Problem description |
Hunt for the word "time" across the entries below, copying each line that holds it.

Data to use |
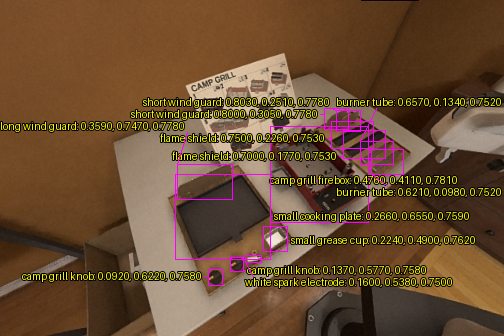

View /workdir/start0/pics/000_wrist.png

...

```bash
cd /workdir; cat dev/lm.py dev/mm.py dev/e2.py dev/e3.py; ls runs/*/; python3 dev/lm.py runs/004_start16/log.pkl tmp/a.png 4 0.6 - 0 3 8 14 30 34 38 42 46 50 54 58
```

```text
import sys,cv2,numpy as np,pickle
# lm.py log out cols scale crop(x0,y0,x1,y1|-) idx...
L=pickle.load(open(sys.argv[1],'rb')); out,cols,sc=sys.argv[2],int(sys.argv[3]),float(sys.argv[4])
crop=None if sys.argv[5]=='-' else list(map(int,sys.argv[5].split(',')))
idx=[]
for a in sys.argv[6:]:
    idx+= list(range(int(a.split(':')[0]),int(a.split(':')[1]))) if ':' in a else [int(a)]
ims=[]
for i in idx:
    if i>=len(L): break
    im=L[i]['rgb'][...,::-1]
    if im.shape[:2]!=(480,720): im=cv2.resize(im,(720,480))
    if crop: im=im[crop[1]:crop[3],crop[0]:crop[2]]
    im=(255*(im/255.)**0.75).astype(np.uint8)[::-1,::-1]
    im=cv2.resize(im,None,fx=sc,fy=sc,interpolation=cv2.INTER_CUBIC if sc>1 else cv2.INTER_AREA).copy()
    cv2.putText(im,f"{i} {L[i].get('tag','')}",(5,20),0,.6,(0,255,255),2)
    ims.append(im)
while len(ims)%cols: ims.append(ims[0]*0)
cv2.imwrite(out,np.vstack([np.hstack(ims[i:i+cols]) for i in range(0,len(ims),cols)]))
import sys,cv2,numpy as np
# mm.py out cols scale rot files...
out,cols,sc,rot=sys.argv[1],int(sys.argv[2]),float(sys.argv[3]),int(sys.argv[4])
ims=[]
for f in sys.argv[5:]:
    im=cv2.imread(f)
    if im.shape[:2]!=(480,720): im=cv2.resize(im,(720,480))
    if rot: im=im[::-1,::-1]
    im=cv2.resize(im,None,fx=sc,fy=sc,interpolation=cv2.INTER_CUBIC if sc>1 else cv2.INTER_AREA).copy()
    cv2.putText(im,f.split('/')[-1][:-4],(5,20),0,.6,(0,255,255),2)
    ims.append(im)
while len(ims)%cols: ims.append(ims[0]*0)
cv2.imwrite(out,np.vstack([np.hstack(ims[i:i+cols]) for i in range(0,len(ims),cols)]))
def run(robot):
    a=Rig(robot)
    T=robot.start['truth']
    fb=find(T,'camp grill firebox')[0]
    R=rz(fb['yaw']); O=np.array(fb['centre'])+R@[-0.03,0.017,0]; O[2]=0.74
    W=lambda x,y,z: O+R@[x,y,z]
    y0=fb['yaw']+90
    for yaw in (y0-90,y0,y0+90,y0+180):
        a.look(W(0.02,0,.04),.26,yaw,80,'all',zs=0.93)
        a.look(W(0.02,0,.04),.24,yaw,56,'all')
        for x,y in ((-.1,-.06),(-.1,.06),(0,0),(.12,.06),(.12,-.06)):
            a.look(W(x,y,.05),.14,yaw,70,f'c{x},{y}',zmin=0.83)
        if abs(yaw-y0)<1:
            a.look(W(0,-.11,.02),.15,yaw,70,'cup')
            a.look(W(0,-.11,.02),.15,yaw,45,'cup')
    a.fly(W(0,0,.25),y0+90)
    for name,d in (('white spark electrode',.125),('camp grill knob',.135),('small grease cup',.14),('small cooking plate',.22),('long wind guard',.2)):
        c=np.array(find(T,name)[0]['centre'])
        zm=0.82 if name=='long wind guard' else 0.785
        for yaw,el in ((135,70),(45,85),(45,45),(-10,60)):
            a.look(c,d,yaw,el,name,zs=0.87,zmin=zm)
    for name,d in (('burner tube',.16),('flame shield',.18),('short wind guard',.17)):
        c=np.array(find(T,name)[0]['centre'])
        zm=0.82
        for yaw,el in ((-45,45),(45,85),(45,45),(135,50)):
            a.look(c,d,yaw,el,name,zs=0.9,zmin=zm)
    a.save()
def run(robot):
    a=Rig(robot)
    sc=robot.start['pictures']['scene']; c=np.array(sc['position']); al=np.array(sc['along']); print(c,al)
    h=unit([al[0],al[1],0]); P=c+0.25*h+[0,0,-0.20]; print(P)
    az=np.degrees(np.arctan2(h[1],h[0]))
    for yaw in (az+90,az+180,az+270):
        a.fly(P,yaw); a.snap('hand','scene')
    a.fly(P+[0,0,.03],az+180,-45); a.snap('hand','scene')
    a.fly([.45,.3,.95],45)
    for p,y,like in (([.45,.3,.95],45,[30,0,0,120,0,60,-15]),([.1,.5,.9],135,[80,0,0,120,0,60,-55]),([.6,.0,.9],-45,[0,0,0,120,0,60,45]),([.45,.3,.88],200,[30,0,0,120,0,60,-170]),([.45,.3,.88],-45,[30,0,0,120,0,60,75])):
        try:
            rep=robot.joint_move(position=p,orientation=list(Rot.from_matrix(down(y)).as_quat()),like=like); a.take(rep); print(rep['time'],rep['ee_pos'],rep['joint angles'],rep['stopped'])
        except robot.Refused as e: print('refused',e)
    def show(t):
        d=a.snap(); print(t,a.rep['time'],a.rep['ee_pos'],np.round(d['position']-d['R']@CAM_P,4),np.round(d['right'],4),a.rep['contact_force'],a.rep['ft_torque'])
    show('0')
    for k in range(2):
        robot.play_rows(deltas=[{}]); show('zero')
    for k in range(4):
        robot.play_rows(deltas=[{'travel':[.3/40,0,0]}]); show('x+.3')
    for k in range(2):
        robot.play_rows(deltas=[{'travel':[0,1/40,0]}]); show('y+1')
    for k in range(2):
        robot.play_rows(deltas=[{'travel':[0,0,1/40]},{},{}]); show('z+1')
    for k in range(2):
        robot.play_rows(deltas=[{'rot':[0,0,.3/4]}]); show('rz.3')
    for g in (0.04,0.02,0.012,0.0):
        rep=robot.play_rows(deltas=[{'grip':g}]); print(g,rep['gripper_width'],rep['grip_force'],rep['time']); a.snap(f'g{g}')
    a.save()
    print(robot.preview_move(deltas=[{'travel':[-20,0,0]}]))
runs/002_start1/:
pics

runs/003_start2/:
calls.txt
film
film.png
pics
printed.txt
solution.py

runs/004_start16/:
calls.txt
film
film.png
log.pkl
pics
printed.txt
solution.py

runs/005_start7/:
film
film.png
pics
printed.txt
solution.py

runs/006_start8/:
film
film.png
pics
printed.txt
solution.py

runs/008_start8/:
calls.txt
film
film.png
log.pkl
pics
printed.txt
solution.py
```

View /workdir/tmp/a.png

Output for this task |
            rep=robot.joint_move(position=p,orientation=list(Rot.from_matrix(down(y)).as_quat()),like=like); a.take(rep); print(rep['time'],rep['ee_pos'],rep['joint angles'],rep['stopped'])
        d=a.snap(); print(t,a.rep['time'],a.rep['ee_pos'],np.round(d['position']-d['R']@CAM_P,4),np.round(d['right'],4),a.rep['contact_force'],a.rep['ft_torque'])
        rep=robot.play_rows(deltas=[{'grip':g}]); print(g,rep['gripper_width'],rep['grip_force'],rep['time']); a.snap(f'g{g}')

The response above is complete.